Evented GPIO on Raspberry PI with Ruby
Jan 17, 2017 @ 10:24 amI need to know when my cats are pooping so over the weekend I hooked up a motion sensor to my Raspberry PI. This is the code I used to get an interrupt when the motion sensor turns on or off:
require 'epoll'
def watch pin, on:
# Export the pin we want to watch
File.binwrite "/sys/class/gpio/export", pin.to_s
# It takes time for the pin support files to appear, so retry a few times
retries = 0
begin
# `on` should be "none", "rising", "falling", or "both"
File.binwrite "/sys/class/gpio/gpio#{pin}/edge", on
rescue
raise if retries > 3
sleep 0.1
retries += 1
retry
end
# Read the initial pin value and yield it to the block
fd = File.open "/sys/class/gpio/gpio#{pin}/value", 'r'
yield fd.read.chomp
epoll = Epoll.create
epoll.add fd, Epoll::PRI
loop do
fd.seek 0, IO::SEEK_SET
epoll.wait # put the program to sleep until the status changes
yield fd.read.chomp
end
ensure
# Unexport the pin when we're done
File.binwrite "/sys/class/gpio/unexport", pin.to_s
end
pin = 5
watch pin, on: 'both' do |value|
p value
end
Whenever an event happens on the GPIO pin, the block will be executed.
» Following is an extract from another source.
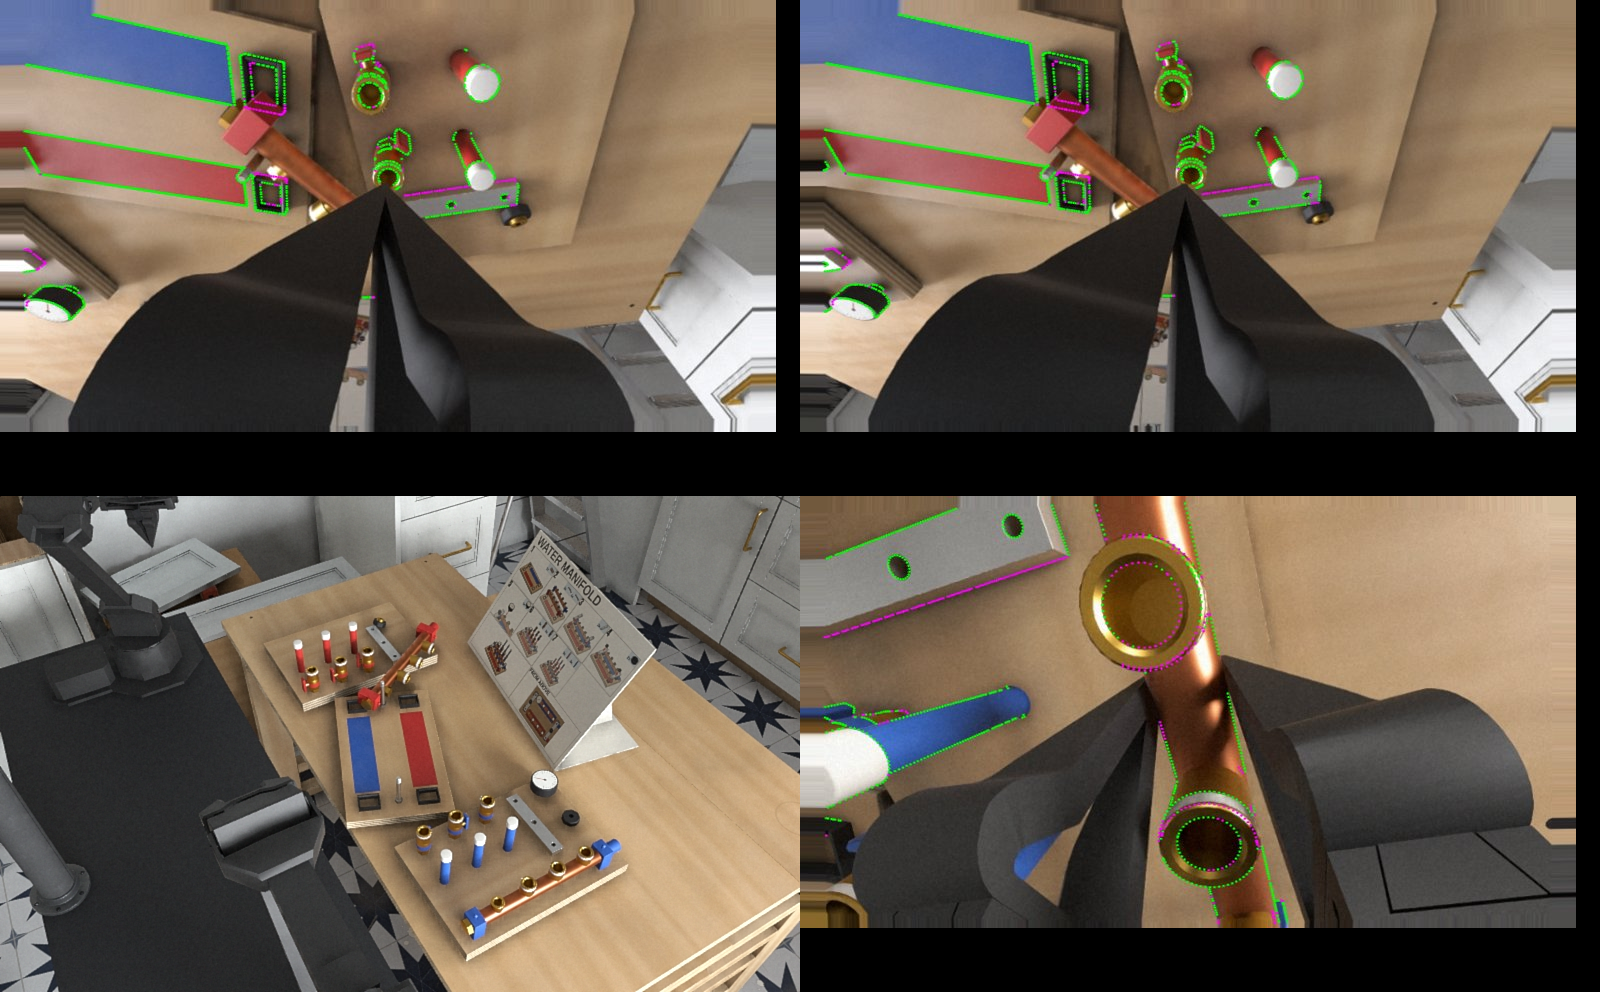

I want the block to be executed when the sensor detects movement and when it detects no movement (if you imagine that as a wave, I want to know about the rising and falling edges), so I passed “both” to the watch
function.
I am very new to developing on Raspberry PI, and I’m not sure what people normally use for Ruby + GPIO on Raspberry PI. I looked at the rpi_gpio gem. It gives access to read values of GPIO, but doesn’t give you any events. In other words, you can use it to read the current value of a pin, but it won’t let you know when the value of a pin has changed. It looks like there is code to support this, but it’s not fully hooked up yet. I noticed that the C code is just using Epoll, so I tried using the epoll gem, and it works.
The rpi_gpio
gem is cool because it allows your program to read from a pin without echoing to “exports” and reading from a file. The gem just mmap
s a special device, and then reads from memory. Unfortunately, it doesn’t seem like there is a way to generate “on change” events with that system. That means we have to write to the “export” file and run poll
on the “value” file. As you can see from the example above, waiting for events (the thing we want to do) accounts for only a few lines of code where managing export / value files accounts for most of the function.
I am new to Raspberry PI development, so maybe there is an easier way, but I haven’t found it. At least this works so I can know when my cats are pooping.
The End.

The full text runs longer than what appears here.